For Charles Siisi, everything he had heard about index testing pointed to the fact that it was not doable and that it was hard to find index clients and not to talk about linking them to care.

“Index testing is not for everyone, it’s not about sexual contacts only, it requires commitment and passion and continuous skills development to succeed” a confident Charles Siisi, Community Liaison Officer at the Centre for Infectious Disease Research in Zambia (CIDRZ) stresses.

CIDRZ through support from the U.S. President’s Emergency Plan for AIDS Relief (PEPFAR) and the Centers for Disease Control and Prevention (CDC), working in close collaboration with the Ministry of Health (MOH), has embarked on accelerating responses towards reaching HIV epidemic control by 2030. Zambia has adopted the 90:90:90 UNAIDS targets to identify 90% of people living with HIV (PLHIV); 90% of PLHIV initiated and retained on antiretroviral therapy (ART)  and 90% of PLHIV becoming virally suppressed.

CIDRZ is implementing various interventions to reach the 90:90:90 targets among them index testing. The goal of index testing is to break the chain of HIV transmission by offering HIV testing services (HTS) to persons who have been exposed to HIV and linking them to: HIV treatment, if positive or prevention services if negative.

Index testing is a voluntary process where counsellors or health care providers ask a newly diagnosed HIV positive client or an HIV positive client already accessing HIV treatment to list all partners who could have been exposed to HIV through them. With consent from the individual who is HIV positive, each listed partner and child is contacted, informed that they have been exposed to HIV, and offered voluntary HIV testing services. Index testing is consensual, confidential, includes counseling, correct test results and connection to treatment or prevention services.

Charles’s Experience

“I endeavor to fulfill the commitments I make to clients such as confidentiality and friendship with them continues even outside the health facility. I visit them whenever I am free or when I am within their neighborhood offering the service to other clients. My sessions are more interactive and done within the client’s environment; all aimed at making the client feel appreciated and valued.
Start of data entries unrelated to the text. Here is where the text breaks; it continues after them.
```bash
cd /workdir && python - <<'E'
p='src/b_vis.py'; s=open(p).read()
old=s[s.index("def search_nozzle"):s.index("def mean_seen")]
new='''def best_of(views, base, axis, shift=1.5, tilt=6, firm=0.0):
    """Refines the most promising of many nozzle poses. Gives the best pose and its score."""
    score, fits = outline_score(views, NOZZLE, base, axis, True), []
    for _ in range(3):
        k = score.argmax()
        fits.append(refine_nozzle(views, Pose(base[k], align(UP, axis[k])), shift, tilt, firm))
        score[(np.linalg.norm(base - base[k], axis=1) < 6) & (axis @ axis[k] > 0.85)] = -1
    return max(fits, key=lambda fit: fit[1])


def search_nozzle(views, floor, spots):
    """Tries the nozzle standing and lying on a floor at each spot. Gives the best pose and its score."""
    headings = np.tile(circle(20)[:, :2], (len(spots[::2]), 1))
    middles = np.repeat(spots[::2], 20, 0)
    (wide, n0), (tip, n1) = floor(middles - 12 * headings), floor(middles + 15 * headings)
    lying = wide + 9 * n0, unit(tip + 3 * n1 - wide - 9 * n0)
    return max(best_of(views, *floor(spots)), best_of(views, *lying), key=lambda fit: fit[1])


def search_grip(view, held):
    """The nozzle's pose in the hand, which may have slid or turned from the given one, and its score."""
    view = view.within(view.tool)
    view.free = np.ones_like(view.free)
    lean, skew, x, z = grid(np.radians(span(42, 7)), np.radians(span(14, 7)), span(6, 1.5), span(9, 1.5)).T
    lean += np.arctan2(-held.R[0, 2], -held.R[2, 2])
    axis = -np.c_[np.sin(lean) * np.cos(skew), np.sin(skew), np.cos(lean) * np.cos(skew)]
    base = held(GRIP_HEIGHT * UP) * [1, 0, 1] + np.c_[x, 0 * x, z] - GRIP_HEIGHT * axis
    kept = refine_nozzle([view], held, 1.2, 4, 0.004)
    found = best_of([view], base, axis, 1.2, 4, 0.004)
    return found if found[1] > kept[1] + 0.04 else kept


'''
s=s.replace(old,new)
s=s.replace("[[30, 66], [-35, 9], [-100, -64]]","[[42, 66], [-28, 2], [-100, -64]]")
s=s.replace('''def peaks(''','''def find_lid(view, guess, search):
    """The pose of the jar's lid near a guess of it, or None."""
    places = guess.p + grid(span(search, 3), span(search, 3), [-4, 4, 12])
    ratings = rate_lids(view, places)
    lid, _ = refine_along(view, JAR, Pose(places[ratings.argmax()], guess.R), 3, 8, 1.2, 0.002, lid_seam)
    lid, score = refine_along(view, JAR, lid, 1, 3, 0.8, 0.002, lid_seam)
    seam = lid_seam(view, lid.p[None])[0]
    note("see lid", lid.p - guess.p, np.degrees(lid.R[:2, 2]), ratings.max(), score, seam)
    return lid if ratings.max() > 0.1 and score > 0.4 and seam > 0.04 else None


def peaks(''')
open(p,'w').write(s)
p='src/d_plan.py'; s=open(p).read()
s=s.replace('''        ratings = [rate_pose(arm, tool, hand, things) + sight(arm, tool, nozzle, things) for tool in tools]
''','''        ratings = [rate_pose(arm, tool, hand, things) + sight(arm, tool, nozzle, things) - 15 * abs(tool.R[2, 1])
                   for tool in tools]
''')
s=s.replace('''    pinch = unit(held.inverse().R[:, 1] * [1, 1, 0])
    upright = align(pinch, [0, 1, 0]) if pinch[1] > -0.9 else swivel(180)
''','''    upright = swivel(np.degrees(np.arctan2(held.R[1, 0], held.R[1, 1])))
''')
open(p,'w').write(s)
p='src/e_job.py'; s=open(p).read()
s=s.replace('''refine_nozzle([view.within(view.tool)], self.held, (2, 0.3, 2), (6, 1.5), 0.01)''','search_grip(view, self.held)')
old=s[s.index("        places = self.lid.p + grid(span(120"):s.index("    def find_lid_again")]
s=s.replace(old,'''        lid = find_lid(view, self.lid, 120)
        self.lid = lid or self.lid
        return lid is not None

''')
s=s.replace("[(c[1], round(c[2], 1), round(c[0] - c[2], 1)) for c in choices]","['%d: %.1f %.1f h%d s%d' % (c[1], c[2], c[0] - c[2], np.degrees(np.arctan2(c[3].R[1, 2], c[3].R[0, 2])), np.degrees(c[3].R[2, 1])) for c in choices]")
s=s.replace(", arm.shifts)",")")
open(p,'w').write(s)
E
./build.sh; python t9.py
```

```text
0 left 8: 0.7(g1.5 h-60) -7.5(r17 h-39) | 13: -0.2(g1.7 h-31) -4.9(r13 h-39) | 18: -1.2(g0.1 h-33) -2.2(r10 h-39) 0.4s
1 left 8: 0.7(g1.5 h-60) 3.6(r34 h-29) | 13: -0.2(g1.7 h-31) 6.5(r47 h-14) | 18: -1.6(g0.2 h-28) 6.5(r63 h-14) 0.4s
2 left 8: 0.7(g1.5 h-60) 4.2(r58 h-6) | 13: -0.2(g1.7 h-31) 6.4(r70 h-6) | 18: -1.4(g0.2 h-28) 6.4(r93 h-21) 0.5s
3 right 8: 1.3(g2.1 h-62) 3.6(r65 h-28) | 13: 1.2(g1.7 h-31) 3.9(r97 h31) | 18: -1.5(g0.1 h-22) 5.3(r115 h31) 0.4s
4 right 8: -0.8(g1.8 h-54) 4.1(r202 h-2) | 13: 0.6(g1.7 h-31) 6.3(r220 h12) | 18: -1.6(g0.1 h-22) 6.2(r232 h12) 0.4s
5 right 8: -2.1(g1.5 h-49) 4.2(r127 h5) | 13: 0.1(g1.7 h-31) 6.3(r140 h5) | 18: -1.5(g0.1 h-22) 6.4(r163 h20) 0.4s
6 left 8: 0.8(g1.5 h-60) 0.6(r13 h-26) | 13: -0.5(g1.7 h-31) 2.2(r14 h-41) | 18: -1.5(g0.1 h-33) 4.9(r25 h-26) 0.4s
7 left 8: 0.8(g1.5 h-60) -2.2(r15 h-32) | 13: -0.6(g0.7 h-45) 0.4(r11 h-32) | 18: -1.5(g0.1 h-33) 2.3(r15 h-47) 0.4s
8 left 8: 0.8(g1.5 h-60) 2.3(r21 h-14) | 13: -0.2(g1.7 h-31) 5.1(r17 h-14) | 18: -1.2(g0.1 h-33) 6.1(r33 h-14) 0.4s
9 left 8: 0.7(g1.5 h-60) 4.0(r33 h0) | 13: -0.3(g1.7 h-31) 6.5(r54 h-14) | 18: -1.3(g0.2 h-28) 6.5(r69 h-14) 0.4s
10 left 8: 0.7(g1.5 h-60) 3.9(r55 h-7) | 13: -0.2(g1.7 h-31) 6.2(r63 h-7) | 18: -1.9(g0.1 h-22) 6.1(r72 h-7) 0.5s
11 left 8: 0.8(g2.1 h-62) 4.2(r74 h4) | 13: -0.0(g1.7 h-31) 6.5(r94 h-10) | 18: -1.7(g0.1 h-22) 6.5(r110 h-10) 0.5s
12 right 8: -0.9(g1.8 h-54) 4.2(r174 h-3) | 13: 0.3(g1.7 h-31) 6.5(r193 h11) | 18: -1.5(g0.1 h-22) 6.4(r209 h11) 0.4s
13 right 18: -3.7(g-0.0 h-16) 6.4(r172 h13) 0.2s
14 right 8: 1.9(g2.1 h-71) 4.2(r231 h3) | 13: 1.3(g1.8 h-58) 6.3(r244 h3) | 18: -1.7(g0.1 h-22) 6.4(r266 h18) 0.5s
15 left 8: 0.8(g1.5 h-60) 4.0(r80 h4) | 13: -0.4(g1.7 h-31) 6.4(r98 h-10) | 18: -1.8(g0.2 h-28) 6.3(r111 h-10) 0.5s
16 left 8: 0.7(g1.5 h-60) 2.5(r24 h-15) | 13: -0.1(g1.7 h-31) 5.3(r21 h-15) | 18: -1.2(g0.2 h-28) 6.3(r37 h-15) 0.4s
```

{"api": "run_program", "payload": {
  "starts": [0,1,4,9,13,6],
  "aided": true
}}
If I am visiting them and find them doing their chores, I help them and use the opportunity to talk about HIV/AIDS prevention, testing and care services.

Charles says that when he joined CIDRZ as a Peer Educator, he found it difficult at the beginning to get consent from clients to have their sexual partners contacted. “But through continuous training and mentorship, I learnt new counselling skills and also learnt that being polite, respectful and honest was important when conducting index testing. I learnt that for one to be successful, they had to put their personal desires aside and focus on how they would help clients know their HIV status and encourage them to help their loved ones know their status”.

His strategy

“I visit clients as a friend and not as a health care provider. This helps to win the client’s trust. For example, I use games and real life experiences to get the information I need from them. The aim should be to encourage clients to have those they feel could have been exposed to HIV to be tested and also ensure that they (clients) remain on antiretroviral therapy (ART). I don’t focus on sexual and biological contacts only, but I also work with clients who could have been exposed through other means of transmission other than sexual contact”.

His Passion for Work

“I was fully aware of the challenges that index testing had to offer and I had to prepare myself adequately both mentally and physically, many clients live in places of about 5-8 hours walking distances but I never get deterred from going to offer them a service. Tracing contacts is a challenge but I use weekend outreach activities, public holidays and public gatherings to trace index clients as well as offer testing services to new clients”.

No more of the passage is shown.